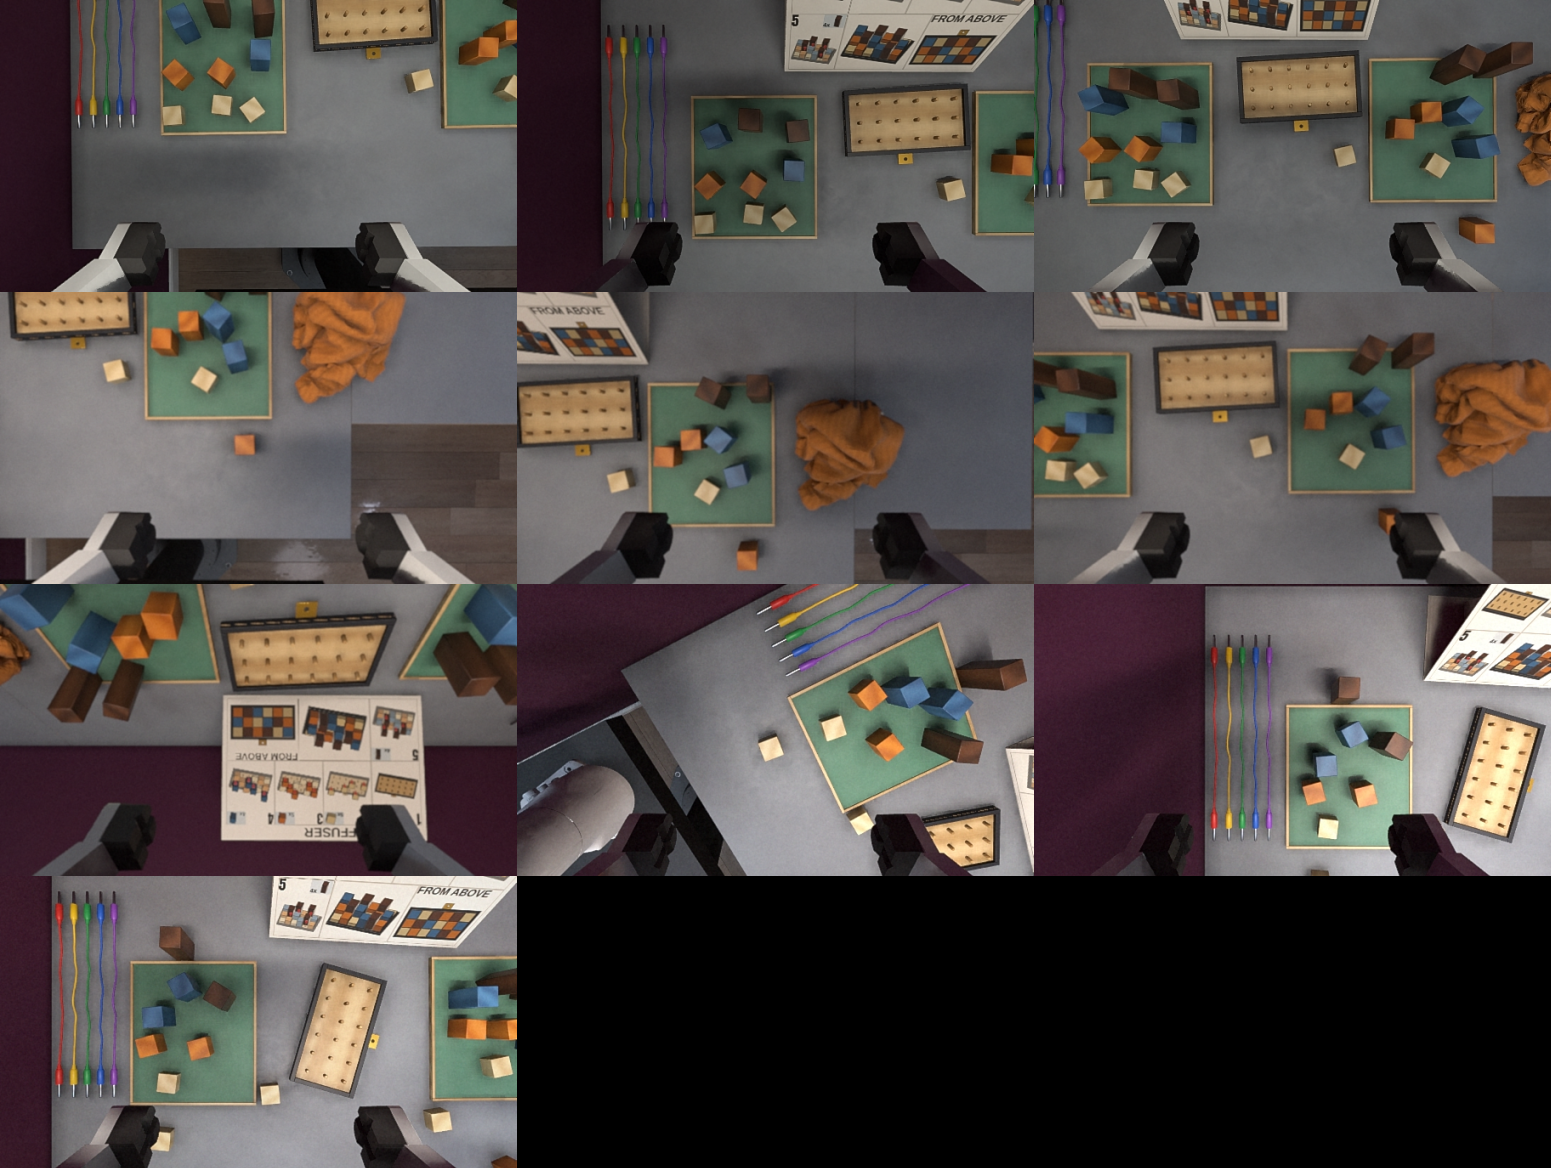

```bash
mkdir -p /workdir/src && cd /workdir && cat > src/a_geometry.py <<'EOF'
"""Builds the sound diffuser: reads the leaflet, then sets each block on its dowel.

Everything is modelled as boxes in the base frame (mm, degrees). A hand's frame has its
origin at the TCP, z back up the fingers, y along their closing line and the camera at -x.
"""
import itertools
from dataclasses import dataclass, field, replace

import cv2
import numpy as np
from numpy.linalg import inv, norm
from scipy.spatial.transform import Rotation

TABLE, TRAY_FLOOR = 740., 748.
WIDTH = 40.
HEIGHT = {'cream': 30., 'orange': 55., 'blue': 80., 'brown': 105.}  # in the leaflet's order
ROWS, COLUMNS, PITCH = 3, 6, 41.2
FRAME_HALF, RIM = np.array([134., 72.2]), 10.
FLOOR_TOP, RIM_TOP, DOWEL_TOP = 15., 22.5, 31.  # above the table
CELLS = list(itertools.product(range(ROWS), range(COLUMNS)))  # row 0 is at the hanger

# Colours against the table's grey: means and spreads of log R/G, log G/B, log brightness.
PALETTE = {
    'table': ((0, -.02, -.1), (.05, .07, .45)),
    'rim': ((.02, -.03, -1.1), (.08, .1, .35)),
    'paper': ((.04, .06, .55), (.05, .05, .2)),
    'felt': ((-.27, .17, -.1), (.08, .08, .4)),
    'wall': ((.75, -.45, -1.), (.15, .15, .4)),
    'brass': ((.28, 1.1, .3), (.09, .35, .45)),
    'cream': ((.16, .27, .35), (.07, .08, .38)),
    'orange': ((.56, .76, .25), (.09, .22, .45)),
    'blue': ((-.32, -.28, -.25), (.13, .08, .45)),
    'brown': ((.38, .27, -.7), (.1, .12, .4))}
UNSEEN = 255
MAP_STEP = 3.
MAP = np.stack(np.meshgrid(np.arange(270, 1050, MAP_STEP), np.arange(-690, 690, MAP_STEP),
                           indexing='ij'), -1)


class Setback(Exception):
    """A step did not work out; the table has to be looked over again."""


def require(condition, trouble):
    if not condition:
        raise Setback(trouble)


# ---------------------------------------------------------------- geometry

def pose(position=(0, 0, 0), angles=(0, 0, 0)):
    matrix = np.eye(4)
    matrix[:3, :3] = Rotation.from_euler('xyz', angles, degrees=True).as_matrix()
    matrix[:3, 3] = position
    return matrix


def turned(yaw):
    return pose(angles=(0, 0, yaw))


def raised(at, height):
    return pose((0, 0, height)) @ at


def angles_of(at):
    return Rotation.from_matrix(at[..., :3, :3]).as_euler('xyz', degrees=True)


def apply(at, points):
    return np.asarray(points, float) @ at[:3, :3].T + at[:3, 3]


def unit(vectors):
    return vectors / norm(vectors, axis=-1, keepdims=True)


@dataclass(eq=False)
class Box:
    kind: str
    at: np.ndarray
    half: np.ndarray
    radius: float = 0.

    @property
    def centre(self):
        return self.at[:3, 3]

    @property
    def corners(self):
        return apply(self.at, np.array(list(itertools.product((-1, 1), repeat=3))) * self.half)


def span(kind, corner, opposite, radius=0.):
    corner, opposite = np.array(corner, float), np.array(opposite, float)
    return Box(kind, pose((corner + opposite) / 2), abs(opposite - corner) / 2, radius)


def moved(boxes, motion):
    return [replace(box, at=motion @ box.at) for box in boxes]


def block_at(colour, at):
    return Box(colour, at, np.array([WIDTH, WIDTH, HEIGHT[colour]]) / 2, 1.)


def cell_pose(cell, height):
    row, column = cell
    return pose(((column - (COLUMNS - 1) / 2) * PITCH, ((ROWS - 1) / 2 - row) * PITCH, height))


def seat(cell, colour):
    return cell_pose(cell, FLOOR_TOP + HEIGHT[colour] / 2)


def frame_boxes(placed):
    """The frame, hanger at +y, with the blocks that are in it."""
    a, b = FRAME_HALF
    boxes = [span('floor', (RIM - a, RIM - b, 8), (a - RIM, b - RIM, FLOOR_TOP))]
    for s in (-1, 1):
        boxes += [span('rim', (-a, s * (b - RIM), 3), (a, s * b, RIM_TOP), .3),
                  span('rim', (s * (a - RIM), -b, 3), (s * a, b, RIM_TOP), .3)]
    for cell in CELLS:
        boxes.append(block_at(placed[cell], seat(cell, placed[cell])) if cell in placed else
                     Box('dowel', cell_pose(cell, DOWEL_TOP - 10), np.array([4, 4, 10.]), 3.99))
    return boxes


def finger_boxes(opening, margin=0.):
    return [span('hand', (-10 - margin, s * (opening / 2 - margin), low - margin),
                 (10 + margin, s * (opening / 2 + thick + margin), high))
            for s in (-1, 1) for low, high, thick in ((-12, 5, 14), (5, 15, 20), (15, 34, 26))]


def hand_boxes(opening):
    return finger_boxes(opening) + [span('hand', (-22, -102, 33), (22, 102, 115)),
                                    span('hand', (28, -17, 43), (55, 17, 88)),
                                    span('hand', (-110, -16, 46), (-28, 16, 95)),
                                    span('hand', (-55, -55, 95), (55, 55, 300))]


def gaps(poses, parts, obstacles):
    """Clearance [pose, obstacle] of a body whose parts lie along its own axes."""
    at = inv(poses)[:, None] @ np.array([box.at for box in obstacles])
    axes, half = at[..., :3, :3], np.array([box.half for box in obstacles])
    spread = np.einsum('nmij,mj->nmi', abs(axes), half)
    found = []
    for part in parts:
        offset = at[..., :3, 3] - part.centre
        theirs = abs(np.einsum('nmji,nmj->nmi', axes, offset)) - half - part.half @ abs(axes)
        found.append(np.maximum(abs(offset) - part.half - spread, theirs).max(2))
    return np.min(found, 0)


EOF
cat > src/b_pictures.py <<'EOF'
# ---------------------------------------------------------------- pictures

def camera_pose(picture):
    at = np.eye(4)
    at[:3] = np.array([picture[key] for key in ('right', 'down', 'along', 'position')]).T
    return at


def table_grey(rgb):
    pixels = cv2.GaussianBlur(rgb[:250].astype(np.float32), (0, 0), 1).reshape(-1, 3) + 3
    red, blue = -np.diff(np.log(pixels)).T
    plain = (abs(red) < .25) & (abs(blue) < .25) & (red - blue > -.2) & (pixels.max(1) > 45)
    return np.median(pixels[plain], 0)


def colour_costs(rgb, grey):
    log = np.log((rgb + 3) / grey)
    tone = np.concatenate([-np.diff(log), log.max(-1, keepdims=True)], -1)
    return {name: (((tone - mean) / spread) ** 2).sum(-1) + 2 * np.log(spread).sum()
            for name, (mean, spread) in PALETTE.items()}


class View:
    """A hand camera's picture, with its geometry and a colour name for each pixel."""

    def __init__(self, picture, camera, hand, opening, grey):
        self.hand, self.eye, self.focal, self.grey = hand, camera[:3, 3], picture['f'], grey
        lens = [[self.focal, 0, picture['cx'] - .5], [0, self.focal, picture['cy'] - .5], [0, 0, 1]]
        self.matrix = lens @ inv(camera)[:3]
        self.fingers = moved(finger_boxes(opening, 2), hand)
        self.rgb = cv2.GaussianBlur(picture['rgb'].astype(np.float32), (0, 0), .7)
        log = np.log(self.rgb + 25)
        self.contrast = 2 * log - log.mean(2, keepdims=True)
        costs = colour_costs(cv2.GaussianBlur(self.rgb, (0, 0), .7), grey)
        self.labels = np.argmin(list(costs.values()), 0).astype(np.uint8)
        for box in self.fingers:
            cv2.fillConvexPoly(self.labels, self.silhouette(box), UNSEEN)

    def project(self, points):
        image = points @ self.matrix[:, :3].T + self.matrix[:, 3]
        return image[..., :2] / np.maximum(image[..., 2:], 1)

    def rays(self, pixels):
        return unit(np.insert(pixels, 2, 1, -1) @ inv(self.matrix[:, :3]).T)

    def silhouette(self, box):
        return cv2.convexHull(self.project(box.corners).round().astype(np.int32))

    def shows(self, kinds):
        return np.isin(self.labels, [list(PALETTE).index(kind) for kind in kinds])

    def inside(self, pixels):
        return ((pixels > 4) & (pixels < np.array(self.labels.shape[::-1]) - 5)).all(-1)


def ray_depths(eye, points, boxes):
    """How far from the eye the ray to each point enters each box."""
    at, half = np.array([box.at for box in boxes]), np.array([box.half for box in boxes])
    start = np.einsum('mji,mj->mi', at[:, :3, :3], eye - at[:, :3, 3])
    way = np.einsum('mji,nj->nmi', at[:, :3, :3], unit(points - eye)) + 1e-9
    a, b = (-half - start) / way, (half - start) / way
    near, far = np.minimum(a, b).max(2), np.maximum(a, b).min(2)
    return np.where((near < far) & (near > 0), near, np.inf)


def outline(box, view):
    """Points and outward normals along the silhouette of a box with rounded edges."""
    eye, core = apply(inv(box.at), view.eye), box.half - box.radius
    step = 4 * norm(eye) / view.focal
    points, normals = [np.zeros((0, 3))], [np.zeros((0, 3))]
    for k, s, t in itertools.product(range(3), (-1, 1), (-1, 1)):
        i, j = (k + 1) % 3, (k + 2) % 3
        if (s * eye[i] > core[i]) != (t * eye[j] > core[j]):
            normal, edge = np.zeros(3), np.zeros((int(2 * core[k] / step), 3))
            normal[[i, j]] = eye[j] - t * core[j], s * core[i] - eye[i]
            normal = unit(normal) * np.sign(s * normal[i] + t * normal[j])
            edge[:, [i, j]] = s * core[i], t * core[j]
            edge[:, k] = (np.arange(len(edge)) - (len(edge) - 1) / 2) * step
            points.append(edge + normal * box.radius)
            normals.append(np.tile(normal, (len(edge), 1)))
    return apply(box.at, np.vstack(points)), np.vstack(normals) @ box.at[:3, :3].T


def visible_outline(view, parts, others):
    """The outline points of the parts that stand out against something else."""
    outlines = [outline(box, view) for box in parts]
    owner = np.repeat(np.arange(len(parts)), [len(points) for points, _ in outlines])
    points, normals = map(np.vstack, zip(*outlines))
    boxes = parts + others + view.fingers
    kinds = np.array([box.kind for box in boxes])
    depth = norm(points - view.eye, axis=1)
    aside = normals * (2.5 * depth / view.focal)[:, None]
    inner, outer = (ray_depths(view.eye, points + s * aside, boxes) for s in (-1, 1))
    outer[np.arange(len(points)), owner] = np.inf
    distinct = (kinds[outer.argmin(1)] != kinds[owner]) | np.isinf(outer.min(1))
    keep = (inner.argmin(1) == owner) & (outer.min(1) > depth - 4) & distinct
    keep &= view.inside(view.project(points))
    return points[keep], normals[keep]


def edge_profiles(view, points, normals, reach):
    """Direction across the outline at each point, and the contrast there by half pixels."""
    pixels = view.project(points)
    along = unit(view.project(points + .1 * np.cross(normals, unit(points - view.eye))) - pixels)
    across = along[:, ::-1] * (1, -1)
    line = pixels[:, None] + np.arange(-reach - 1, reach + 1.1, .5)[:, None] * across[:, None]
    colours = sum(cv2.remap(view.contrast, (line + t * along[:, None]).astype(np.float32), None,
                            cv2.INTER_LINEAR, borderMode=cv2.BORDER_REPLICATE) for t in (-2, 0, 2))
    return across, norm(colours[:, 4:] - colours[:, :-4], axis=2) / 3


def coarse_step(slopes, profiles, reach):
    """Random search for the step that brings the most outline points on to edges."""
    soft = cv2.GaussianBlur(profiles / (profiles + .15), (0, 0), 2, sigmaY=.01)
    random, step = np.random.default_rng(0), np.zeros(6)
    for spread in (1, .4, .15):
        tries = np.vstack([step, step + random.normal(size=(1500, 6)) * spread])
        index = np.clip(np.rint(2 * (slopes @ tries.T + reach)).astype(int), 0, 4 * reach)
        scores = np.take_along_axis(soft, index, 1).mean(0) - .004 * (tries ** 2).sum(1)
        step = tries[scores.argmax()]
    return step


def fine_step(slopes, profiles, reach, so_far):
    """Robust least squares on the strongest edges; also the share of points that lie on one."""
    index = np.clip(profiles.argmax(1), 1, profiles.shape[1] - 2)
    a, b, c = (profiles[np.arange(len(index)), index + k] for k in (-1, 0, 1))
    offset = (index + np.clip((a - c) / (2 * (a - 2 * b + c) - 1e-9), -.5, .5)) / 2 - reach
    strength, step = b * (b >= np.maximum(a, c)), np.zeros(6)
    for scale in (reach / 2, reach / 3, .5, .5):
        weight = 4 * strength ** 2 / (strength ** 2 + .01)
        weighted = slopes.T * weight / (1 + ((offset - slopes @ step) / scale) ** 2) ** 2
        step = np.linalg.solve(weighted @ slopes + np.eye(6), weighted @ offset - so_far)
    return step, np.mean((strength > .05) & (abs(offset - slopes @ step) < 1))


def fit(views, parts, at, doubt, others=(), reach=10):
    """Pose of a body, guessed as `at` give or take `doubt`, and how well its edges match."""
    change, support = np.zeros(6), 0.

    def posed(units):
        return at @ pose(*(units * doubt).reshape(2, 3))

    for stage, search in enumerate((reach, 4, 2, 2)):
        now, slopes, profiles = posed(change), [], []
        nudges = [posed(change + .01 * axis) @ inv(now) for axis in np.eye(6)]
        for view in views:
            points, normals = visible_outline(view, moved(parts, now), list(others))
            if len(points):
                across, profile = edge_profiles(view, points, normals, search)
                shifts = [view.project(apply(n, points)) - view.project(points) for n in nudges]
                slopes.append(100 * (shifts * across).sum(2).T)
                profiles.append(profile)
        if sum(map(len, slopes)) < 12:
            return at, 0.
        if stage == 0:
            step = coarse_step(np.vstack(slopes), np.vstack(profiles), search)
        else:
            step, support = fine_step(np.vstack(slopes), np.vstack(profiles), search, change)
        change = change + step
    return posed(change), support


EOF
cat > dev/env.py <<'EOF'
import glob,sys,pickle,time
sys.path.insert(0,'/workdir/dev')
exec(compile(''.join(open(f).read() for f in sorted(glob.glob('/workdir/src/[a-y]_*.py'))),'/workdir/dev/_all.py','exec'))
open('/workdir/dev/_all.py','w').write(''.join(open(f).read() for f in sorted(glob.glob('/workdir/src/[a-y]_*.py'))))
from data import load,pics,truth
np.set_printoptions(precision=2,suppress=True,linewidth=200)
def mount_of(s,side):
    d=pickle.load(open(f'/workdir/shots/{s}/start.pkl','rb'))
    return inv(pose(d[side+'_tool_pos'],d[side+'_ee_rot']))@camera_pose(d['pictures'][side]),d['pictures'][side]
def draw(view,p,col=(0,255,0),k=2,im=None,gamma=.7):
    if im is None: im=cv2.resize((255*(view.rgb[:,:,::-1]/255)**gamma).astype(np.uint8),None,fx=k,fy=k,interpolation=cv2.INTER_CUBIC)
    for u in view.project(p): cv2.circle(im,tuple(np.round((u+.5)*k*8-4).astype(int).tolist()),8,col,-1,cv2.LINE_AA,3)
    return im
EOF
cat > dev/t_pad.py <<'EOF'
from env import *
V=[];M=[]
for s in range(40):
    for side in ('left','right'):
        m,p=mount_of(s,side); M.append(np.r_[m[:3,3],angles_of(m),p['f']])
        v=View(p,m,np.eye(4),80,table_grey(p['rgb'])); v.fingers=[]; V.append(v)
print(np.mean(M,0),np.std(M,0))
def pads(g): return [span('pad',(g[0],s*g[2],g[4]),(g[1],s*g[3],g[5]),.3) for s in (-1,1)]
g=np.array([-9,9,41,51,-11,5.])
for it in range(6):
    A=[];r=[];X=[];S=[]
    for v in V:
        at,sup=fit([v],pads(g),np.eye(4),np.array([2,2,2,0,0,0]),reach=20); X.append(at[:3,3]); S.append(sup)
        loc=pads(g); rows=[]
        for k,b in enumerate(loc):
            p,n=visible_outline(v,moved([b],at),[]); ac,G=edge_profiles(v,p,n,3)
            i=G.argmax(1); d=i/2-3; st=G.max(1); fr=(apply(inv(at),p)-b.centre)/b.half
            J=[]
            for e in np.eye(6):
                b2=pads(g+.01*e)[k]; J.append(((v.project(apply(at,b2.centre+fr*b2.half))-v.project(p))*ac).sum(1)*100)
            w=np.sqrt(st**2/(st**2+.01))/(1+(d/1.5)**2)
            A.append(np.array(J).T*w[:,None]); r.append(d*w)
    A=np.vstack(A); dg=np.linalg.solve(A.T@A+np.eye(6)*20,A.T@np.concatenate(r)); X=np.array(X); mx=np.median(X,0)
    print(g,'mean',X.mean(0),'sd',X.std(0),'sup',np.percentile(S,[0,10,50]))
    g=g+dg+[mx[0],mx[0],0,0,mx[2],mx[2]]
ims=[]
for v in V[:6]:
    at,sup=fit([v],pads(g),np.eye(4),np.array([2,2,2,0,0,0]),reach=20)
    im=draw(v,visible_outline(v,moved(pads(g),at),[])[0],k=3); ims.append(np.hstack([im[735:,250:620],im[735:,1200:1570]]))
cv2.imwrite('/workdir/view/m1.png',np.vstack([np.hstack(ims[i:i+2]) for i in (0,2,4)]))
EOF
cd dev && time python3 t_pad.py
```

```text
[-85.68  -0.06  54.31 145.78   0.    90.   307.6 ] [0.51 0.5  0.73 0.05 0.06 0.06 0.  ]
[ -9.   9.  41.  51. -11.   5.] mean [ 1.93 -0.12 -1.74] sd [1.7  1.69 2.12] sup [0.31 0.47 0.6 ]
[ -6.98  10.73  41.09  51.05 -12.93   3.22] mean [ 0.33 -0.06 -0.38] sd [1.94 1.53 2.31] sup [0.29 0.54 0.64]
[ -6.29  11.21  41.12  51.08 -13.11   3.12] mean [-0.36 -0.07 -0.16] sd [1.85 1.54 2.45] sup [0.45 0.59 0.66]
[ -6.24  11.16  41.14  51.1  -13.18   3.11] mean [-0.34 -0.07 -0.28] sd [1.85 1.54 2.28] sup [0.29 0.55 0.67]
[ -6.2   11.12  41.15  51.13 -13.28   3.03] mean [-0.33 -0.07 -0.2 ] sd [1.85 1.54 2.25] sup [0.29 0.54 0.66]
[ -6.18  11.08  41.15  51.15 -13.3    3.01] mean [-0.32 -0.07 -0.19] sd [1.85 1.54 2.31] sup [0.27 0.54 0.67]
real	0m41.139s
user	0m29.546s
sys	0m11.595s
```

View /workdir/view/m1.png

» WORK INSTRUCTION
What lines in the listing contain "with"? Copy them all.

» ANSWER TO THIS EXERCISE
    """The frame, hanger at +y, with the blocks that are in it."""
    """A hand camera's picture, with its geometry and a colour name for each pixel."""
    """Points and outward normals along the silhouette of a box with rounded edges."""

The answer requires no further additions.